El caso del expresidente Álvaro Uribe resulta particularmente relevante porque nos obliga, una vez más, a hacer un llamado a la defensa de las instituciones y, al mismo tiempo, a reflexionar sobre las complejidades del sistema judicial, especialmente cuando ciertas decisiones parecen atentar contra los mismos principios de justicia y el orden jurídico que afirman proteger.
Porque, al final, quienes tienen que acatar los fallos no es la población en general. Quienes tienen que acatar los fallos son las partes del proceso judicial: la parte acusadora, la parte de la defensa, y la parte denunciante. El público puede discrepar, ¡ni más faltaba! La justicia, y está comprobado, no tiene la verdad absoluta. Muchas veces se ha equivocado y se ha equivocado de manera grave.
La ciudadanía tiene todo el derecho a disentir, a cuestionar, a escrutar las decisiones judiciales. Lo que no puede pasar, y eso es inadmisible, es que esas reacciones deriven en violencia, como sucedió esta semana en Bogotá: personas celebrando el sentido del fallo en contra del expresidente Uribe, y su siguiente acto fue salir a quemar llantas, carros, atacar TransMilenio, la Policía y bloquear vías. Eso, simplemente, no se puede permitir.
Colombia pareciera tener una tendencia gigante a la entropía. Seguimos con unos comportamientos casi aborígenes, comportamientos de las cavernas, que nos hacen pensar que no estamos a la altura de las circunstancias como nación. A veces da la impresión de que deberíamos seguir siendo una colonia o estar bajo un virreinato, porque no parecemos capaces de gobernarnos a nosotros mismos.
Cada vez entramos más en una espiral de deterioro institucional, donde aumenta la desconfianza, el caos, la confrontación política, los ataques personales y los argumentos más rastreros.
El mensaje central es claro: también se hace justicia cuando se absuelve a una persona. No es necesario condenar para demostrar que el sistema funciona; la absolución, cuando está fundada en derecho, también es una expresión legítima de justicia.
En segundo lugar, los jueces, cualquiera que sea, por más difícil que sea el reto o la presión, tienen una obligación ética, moral y legal: fallar en derecho, apegados estrictamente al ordenamiento jurídico vigente, al bloque de constitucionalidad, a la Carta Magna, a todas las leyes que rigen en Colombia. No pueden legislar desde el estrado, no pueden crear jurisprudencia que rompa el sistema ni importar modelos de justicia que no existen en Colombia, como ocurrió esta semana, y que llama poderosamente la atención.
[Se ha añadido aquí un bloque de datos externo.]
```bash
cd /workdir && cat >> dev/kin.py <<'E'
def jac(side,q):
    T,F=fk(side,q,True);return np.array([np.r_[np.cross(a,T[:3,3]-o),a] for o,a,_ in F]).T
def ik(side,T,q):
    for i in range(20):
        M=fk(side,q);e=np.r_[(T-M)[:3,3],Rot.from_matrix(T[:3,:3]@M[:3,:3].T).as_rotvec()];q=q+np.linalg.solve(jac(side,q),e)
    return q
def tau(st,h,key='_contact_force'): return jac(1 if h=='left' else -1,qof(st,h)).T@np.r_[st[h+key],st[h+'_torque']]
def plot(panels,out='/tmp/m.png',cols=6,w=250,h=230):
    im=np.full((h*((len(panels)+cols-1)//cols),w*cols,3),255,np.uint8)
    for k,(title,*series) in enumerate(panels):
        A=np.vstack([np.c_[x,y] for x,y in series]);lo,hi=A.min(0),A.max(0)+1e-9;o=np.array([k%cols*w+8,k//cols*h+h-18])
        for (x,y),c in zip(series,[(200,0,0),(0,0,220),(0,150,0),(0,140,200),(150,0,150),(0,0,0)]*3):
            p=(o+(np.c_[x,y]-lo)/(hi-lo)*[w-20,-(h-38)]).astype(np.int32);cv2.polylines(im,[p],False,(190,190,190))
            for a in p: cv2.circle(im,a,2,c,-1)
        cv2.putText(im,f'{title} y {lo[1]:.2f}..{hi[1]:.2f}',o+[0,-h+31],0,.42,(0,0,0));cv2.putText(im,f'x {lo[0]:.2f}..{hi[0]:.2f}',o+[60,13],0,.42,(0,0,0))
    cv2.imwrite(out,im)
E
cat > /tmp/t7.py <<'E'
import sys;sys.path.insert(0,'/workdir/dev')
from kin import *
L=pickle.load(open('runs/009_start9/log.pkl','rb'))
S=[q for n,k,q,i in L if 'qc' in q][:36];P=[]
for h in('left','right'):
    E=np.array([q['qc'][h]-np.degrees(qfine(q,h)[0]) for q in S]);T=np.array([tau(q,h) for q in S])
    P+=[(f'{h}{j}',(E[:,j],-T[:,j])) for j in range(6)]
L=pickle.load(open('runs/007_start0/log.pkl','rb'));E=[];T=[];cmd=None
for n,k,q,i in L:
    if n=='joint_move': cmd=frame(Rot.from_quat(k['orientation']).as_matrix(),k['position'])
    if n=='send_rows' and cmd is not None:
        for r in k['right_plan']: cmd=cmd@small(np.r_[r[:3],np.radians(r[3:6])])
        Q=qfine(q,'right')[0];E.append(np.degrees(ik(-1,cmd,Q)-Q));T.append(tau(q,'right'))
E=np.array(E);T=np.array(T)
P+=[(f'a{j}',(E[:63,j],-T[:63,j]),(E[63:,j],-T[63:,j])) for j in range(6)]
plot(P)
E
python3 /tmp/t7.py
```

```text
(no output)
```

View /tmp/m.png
No puede ser que la justicia se contradiga al decir que una interceptación debe ser legal para ser válida, pero que, dependiendo del acusado, entonces sí se admite una interceptación ilegal, porque se “necesitan esas pruebas”.
Tampoco es aceptable, y aquí queremos ser muy claros, que la palabra de un criminal confeso pese más que la de una persona sin antecedentes ni condenas. En Colombia se volvió normal que sujetos vayan a cárceles a buscar beneficios para criminales a cambio de que estos testifiquen contra otros. Y esto no ocurre solo en casos políticos.
Hoy vemos a alguien salir de prisión diciendo: “yo vi a tal persona cometiendo un crimen”. ¿Dónde estaba? “Allá”. Y aunque no haya pruebas, aunque el acusado demuestre que no estaba allí, la palabra del delincuente parece pesar más. Y eso, en muchos casos, ha sido premiado con beneficios procesales o reducciones de pena, ya otorgados o por otorgar.
En segundo lugar: los fallos pueden emitirse en primera, segunda y hasta tercera instancia. Lo importante es que las partes procesales deben acatar lo decidido. Pero el público, los medios, toda la sociedad, están en su pleno derecho de opinar, debatir, cuestionar y escrutar esas decisiones. Porque los jueces también deben ser objeto de escrutinio público.
¿Cómo no cuestionar a tantos jueces que dejan libres a criminales con pruebas contundentes, con grabaciones, con testigos, incluso con el cuerpo de la víctima aún caliente? Jueces que dicen: “es la primera vez que mata”, “la primera vez que roba, extorsiona, secuestra”… y le dan otras oportunidades, o le ponen un brazalete. Ese mismo delincuente reincide, una y otra vez, mientras el país se sumerge en una ola de criminalidad, impunidad y terrorismo.
En consecuencia, el llamado a los colombianos es urgente y necesario: defendamos nuestras instituciones, pero exijamos con la misma firmeza que actúen con coherencia, que impartan justicia con equidad y dentro del marco de la legalidad. No podemos permitir que se legitimen testimonios comprados ni pruebas cuestionables, ni mucho menos que se criminalice el derecho ciudadano a discrepar, criticar o debatir las decisiones judiciales. La democracia también se construye desde el disenso, siempre dentro del respeto al Estado de Derecho.